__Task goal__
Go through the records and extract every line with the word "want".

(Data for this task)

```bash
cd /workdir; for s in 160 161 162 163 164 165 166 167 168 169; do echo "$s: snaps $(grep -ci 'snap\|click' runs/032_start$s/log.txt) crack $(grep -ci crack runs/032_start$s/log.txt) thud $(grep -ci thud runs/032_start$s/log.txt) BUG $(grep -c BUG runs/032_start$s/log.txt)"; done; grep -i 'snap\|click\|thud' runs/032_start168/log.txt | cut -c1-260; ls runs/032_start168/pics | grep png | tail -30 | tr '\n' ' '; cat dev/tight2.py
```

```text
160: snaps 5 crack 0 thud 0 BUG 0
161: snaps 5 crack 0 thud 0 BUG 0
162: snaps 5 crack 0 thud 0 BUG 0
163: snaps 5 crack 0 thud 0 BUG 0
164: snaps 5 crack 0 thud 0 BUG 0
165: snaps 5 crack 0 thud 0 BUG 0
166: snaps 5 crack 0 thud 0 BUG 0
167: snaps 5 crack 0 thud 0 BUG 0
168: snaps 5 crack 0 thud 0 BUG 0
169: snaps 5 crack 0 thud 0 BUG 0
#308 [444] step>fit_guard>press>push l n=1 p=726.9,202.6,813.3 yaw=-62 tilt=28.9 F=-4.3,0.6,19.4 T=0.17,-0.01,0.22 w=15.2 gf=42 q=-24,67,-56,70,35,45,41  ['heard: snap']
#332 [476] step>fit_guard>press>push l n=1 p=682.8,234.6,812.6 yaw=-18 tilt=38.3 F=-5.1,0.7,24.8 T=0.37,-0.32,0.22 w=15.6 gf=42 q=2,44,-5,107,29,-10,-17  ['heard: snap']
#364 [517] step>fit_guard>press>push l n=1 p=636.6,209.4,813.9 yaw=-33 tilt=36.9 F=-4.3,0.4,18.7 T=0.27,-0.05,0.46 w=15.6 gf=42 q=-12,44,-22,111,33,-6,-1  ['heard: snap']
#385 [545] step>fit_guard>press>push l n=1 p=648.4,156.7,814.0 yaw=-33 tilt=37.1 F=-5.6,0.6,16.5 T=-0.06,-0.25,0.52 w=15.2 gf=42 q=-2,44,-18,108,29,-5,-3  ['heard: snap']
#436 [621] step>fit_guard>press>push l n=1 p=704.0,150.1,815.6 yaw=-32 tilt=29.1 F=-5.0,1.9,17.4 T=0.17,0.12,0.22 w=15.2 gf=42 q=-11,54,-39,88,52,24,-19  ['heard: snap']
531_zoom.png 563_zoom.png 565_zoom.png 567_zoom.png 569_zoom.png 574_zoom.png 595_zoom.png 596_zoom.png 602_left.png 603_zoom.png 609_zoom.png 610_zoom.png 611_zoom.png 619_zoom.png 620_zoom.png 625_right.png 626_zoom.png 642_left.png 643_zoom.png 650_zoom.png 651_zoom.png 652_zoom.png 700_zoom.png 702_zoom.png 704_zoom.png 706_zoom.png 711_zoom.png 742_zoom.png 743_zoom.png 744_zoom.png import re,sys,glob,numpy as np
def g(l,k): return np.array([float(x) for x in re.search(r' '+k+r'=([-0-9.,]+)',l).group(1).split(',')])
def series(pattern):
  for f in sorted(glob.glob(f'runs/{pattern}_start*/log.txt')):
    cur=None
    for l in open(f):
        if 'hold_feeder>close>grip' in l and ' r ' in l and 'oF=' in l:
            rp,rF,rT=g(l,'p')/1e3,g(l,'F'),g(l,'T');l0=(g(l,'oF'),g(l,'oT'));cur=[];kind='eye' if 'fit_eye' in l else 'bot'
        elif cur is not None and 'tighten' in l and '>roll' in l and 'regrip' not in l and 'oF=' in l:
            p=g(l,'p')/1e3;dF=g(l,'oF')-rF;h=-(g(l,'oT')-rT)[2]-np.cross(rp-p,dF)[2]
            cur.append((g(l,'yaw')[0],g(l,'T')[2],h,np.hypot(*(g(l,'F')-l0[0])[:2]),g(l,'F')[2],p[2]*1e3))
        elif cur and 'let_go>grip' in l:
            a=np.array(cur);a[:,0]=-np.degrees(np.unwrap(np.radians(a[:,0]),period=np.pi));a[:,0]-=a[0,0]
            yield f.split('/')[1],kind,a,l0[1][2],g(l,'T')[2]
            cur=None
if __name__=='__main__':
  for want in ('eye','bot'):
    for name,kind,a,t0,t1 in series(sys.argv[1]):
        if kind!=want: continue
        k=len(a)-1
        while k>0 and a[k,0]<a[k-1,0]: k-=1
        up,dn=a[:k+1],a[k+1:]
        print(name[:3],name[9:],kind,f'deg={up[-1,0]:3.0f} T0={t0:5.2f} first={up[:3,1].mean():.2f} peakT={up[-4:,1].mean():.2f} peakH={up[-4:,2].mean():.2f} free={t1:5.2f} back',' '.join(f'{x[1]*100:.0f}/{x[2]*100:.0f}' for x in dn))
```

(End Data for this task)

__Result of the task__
  for want in ('eye','bot'):
        if kind!=want: continue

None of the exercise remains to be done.